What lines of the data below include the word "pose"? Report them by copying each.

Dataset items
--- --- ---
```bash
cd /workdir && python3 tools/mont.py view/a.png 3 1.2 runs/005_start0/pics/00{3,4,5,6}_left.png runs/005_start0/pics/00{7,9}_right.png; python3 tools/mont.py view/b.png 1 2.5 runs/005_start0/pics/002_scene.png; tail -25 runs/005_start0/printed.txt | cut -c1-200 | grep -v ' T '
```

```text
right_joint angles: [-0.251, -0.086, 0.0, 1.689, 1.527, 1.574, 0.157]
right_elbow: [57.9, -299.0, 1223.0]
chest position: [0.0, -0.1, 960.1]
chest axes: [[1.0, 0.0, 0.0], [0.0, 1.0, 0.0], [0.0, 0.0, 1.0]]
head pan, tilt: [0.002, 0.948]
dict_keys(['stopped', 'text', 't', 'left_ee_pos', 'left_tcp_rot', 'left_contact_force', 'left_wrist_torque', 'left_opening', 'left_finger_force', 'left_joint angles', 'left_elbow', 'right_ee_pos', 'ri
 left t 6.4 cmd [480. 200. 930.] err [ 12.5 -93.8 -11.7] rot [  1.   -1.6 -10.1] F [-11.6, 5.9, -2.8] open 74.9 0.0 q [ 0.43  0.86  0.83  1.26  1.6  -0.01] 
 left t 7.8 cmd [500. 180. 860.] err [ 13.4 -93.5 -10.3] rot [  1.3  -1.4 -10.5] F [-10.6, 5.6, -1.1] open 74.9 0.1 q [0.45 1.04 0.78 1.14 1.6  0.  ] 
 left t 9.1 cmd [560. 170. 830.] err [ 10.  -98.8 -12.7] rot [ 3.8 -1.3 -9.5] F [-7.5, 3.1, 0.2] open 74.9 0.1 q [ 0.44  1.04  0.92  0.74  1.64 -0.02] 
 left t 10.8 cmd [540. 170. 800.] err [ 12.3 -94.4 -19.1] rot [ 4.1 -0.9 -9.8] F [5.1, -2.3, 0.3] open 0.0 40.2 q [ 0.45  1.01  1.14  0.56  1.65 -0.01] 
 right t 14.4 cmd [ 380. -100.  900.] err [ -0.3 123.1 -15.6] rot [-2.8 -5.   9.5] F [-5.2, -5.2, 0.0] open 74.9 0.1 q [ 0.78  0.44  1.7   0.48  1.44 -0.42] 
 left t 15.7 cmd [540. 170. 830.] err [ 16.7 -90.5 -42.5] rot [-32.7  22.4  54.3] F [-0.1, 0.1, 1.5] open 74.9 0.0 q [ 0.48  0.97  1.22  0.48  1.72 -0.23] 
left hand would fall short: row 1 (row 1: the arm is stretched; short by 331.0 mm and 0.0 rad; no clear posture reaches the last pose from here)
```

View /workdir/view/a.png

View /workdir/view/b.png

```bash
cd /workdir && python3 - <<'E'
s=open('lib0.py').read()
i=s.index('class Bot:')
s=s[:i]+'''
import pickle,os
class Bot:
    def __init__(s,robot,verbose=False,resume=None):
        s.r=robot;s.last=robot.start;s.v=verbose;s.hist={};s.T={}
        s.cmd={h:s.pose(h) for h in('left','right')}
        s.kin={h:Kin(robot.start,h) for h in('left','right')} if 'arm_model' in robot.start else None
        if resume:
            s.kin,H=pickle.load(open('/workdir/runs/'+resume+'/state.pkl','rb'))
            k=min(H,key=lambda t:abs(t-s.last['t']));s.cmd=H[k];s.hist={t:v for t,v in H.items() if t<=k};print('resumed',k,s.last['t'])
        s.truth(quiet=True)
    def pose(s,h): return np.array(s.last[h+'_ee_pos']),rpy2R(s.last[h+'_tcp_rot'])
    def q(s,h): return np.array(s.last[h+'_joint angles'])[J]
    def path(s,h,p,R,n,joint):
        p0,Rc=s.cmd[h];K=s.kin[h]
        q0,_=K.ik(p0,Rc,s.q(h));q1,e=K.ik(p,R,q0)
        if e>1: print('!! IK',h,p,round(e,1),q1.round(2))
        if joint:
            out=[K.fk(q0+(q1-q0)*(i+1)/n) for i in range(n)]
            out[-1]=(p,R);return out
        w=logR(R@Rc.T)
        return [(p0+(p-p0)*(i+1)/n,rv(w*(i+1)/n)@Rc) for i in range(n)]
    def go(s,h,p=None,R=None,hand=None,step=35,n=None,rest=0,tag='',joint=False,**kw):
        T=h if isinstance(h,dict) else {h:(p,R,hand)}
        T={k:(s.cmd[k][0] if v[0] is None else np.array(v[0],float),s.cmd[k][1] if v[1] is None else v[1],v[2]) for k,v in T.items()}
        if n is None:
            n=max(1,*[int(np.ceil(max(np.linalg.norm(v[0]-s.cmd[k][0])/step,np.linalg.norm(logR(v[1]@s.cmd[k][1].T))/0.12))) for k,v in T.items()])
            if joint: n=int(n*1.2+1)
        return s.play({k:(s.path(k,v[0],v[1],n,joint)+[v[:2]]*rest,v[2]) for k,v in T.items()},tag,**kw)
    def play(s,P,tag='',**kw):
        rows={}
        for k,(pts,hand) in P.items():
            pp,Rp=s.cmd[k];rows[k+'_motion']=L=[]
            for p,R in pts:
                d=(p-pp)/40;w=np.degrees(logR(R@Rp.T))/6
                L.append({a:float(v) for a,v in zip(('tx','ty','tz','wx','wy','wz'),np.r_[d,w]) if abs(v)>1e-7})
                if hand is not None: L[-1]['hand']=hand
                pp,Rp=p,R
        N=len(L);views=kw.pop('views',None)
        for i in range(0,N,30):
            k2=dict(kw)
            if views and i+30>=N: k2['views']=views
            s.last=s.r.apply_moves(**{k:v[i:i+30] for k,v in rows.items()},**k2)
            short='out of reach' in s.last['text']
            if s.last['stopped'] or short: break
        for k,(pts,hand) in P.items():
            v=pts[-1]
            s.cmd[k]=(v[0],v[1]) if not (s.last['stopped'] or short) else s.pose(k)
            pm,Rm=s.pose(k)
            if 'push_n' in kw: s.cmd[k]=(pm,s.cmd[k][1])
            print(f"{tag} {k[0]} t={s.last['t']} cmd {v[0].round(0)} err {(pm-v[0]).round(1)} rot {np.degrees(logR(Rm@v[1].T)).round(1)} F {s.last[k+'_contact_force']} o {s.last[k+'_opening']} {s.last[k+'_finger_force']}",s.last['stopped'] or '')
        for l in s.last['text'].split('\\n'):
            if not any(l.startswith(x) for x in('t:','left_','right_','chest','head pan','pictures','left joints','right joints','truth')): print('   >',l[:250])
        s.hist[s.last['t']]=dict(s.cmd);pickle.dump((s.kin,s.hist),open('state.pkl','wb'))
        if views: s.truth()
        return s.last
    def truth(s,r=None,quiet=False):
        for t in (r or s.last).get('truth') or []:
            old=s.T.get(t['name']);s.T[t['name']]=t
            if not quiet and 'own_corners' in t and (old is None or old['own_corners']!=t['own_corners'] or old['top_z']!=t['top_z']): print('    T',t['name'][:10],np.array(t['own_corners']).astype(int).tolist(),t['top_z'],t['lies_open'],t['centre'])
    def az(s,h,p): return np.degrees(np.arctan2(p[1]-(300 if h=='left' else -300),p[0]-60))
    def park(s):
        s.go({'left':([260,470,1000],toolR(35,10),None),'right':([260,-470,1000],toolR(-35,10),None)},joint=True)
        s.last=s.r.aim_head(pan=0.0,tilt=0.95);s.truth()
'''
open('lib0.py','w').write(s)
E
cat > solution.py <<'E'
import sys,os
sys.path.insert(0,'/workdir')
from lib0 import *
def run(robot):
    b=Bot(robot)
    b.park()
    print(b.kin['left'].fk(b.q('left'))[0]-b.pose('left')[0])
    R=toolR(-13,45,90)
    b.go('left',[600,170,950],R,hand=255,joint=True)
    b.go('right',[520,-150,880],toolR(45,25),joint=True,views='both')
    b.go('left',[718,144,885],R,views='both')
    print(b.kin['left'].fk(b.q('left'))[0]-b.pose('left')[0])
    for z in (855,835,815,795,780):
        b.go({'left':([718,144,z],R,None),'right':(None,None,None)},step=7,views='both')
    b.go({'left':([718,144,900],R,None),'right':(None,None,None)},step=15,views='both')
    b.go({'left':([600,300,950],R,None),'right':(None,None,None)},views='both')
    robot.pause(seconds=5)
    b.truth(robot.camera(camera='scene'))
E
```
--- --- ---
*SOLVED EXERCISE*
left hand would fall short: row 1 (row 1: the arm is stretched; short by 331.0 mm and 0.0 rad; no clear posture reaches the last pose from here)
        s.cmd={h:s.pose(h) for h in('left','right')}
    def pose(s,h): return np.array(s.last[h+'_ee_pos']),rpy2R(s.last[h+'_tcp_rot'])
            s.cmd[k]=(v[0],v[1]) if not (s.last['stopped'] or short) else s.pose(k)
            pm,Rm=s.pose(k)
    print(b.kin['left'].fk(b.q('left'))[0]-b.pose('left')[0])
    print(b.kin['left'].fk(b.q('left'))[0]-b.pose('left')[0])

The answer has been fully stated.